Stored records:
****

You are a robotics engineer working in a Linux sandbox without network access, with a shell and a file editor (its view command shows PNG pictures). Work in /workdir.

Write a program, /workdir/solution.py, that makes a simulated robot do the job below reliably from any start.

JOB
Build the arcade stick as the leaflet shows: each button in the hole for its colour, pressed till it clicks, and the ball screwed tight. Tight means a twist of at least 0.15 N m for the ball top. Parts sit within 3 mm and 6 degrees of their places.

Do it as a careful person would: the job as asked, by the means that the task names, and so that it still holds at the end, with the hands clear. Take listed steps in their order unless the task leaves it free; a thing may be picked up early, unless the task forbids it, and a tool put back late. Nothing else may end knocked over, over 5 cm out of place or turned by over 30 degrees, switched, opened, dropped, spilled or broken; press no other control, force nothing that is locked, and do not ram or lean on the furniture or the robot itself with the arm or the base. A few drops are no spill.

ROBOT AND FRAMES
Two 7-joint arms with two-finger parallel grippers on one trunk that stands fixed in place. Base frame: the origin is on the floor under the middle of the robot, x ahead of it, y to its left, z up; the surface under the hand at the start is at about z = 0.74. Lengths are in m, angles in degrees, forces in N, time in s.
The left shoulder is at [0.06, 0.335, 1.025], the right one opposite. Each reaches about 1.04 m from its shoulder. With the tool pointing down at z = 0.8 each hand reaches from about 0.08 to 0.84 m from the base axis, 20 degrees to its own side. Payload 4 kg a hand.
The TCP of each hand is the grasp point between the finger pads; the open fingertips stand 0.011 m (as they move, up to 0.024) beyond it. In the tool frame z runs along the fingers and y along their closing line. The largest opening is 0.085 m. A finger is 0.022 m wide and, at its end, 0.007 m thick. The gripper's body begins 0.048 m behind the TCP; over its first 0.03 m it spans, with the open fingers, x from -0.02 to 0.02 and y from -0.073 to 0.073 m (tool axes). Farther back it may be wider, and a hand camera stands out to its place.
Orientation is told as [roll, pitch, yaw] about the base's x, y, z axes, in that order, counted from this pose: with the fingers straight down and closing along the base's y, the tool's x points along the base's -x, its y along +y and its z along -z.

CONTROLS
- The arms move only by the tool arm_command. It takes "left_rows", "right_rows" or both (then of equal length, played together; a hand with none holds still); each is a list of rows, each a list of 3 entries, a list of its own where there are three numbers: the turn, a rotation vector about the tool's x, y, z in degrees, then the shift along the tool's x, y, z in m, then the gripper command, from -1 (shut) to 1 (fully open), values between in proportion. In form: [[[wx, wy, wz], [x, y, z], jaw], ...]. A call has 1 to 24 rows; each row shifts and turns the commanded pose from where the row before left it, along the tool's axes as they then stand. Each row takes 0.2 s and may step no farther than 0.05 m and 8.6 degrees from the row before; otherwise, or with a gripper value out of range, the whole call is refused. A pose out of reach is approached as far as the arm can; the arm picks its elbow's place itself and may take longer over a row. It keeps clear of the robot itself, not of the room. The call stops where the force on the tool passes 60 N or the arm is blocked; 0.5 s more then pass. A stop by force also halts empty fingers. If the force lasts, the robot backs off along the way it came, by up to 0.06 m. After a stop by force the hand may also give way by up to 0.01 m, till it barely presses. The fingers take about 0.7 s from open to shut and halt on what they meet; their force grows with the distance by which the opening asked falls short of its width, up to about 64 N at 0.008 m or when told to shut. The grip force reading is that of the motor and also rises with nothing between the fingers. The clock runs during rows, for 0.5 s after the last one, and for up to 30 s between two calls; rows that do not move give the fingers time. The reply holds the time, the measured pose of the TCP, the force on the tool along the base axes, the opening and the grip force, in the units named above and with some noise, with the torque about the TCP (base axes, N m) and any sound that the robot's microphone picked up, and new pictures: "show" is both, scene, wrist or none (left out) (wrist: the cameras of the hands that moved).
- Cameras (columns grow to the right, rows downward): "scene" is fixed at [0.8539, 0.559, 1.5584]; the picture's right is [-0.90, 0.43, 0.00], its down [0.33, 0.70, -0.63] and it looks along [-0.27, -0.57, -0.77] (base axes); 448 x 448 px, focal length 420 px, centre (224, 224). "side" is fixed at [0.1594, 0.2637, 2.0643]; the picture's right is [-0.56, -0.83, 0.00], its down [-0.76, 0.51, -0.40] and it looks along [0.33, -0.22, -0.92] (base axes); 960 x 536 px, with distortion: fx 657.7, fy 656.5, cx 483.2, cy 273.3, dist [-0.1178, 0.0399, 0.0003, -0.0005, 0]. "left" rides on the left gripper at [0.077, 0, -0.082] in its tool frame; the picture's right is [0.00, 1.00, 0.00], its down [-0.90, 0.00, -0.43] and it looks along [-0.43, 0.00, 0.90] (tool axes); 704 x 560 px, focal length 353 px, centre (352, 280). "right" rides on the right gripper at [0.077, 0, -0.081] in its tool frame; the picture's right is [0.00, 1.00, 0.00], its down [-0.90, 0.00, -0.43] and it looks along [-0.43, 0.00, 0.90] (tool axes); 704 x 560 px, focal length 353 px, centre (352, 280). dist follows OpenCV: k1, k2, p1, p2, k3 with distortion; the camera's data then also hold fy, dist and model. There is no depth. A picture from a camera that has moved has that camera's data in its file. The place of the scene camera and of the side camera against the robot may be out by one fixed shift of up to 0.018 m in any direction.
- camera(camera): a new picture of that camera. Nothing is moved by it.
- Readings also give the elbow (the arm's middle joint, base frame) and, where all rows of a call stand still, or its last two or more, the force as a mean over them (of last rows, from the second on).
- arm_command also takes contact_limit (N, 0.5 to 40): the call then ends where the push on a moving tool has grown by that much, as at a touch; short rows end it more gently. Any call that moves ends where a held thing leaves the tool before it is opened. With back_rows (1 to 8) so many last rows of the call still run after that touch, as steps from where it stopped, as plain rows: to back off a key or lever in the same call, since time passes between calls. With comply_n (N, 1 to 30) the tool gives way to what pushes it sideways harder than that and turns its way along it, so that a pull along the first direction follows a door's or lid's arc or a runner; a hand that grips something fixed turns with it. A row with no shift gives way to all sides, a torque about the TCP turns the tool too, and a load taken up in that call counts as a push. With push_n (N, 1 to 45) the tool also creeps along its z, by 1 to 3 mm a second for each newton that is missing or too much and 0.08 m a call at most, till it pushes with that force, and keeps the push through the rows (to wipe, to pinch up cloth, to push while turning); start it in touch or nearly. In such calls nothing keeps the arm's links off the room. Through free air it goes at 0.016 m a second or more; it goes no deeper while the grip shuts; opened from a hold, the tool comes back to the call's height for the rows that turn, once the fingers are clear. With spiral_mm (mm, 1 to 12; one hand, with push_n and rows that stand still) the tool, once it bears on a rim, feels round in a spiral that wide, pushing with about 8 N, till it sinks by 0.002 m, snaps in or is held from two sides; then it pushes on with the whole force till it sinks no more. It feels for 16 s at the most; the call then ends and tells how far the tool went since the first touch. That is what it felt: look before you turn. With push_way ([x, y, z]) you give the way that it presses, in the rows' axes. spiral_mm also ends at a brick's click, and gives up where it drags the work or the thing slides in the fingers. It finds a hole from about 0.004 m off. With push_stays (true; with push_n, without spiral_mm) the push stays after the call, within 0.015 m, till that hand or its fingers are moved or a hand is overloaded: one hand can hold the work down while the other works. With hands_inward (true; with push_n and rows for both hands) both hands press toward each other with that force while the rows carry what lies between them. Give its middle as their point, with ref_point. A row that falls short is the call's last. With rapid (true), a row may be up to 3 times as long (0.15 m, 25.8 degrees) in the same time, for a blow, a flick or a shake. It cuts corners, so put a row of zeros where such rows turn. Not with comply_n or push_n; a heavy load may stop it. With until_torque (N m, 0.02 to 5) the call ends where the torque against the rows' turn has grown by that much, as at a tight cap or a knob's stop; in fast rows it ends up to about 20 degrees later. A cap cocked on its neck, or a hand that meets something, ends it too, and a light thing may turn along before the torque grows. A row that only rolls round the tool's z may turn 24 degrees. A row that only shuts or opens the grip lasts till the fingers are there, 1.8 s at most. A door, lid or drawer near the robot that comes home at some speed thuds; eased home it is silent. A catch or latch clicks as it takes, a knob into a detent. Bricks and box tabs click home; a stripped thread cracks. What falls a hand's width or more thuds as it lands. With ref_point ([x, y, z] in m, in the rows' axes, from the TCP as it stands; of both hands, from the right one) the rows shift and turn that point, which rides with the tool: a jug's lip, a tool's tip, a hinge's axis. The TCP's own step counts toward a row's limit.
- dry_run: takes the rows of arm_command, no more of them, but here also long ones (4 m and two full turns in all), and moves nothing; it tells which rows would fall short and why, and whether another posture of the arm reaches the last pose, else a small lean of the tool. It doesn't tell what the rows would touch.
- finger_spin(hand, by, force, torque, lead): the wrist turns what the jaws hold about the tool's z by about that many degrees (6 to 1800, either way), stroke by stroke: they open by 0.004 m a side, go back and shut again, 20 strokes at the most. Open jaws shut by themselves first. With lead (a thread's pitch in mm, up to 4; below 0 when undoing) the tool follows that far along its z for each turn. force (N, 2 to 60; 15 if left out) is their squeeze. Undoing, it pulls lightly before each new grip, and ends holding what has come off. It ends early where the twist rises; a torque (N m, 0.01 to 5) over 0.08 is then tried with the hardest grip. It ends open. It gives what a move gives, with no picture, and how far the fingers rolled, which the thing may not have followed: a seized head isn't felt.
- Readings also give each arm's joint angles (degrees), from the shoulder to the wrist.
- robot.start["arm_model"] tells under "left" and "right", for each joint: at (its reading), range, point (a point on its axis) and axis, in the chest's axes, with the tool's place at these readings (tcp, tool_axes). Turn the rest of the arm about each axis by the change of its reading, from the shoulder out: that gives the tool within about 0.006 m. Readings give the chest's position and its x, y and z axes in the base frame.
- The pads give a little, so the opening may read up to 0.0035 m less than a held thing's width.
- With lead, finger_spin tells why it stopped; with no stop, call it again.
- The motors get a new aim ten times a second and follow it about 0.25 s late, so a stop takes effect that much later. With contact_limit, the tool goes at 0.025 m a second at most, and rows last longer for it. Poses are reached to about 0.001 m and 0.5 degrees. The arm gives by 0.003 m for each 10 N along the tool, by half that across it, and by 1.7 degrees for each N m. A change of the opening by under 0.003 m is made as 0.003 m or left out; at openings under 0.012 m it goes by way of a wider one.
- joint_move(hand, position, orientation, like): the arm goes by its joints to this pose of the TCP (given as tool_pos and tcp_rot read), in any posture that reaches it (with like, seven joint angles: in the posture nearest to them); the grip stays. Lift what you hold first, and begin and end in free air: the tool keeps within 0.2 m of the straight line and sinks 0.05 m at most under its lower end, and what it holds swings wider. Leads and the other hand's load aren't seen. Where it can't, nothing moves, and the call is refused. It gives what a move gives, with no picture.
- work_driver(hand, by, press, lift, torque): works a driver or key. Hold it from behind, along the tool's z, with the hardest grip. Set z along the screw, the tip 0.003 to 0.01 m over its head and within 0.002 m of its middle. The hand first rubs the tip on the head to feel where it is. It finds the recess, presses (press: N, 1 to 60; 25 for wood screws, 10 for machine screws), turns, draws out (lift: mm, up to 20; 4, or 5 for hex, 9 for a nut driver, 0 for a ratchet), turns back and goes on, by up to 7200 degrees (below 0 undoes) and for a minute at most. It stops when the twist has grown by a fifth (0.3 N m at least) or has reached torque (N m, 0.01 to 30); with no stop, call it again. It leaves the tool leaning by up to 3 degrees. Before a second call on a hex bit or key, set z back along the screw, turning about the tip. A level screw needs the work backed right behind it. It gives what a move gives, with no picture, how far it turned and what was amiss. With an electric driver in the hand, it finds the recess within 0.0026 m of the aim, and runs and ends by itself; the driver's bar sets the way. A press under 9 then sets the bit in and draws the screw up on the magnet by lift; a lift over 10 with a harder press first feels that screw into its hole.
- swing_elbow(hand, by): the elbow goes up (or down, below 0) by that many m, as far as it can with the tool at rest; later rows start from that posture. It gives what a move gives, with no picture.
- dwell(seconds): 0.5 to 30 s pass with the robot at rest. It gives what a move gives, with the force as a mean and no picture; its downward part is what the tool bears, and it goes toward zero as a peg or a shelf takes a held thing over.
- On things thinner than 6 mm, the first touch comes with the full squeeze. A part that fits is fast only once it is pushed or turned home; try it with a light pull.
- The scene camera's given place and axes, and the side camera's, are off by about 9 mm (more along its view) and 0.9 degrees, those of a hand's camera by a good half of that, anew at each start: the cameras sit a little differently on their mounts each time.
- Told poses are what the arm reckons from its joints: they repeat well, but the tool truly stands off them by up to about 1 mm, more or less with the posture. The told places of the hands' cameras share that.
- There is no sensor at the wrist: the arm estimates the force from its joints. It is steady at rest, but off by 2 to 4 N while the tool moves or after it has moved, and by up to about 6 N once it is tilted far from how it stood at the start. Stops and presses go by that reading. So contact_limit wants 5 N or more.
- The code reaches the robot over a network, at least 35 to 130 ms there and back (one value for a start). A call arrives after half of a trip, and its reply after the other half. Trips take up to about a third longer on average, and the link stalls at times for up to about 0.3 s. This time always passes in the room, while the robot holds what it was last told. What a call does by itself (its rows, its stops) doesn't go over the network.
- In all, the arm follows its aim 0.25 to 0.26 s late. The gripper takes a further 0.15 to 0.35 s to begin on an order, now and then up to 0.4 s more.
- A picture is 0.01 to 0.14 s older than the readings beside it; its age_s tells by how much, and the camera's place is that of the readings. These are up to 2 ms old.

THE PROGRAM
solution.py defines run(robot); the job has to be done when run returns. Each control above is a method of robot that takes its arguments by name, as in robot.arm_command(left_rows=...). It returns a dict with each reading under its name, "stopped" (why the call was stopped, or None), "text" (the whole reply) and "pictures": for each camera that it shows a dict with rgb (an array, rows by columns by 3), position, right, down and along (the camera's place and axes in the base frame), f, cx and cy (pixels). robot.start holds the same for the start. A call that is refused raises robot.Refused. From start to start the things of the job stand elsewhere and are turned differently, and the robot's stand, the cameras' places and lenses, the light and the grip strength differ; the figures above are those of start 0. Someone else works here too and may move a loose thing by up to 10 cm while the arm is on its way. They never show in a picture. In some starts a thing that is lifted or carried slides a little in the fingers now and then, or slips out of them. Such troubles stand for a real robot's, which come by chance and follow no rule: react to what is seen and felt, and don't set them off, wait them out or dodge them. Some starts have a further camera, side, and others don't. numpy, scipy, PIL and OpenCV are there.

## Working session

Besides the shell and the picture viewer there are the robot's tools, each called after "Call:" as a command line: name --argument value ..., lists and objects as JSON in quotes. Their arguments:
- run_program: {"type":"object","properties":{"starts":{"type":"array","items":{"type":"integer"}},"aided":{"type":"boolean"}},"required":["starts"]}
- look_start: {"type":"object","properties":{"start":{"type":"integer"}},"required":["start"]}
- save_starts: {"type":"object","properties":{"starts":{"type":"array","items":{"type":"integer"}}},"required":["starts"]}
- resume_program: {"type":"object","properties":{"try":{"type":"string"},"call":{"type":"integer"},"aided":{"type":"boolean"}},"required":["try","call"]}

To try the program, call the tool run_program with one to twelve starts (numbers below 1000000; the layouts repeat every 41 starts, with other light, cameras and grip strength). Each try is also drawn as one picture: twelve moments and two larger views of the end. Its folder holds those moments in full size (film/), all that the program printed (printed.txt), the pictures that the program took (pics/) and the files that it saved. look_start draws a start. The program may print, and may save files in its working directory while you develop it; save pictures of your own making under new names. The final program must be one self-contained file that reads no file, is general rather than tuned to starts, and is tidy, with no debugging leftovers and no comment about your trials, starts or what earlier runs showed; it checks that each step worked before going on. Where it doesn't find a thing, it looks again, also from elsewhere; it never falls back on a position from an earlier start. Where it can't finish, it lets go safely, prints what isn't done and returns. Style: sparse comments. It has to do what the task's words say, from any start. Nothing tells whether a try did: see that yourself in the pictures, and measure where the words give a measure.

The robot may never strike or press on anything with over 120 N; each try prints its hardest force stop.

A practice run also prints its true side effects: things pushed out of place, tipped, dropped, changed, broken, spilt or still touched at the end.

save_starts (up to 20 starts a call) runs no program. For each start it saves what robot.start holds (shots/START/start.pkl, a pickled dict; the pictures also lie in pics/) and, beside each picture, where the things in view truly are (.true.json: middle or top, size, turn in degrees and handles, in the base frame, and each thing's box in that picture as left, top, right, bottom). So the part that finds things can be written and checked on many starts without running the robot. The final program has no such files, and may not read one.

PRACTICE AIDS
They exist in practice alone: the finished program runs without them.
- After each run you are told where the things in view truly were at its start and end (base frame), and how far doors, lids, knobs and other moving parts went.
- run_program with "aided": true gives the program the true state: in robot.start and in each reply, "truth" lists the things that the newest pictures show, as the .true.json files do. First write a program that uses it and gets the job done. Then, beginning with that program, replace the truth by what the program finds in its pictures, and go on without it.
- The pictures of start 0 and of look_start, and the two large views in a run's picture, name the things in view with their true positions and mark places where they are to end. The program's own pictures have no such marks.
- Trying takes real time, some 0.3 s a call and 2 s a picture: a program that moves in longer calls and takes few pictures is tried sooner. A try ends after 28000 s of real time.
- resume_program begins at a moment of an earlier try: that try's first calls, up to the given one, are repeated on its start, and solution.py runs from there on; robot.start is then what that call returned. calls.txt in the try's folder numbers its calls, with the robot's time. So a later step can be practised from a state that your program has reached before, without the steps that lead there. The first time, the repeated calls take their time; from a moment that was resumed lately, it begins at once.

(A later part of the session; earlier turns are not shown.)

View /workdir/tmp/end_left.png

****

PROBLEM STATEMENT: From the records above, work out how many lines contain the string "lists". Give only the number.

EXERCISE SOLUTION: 2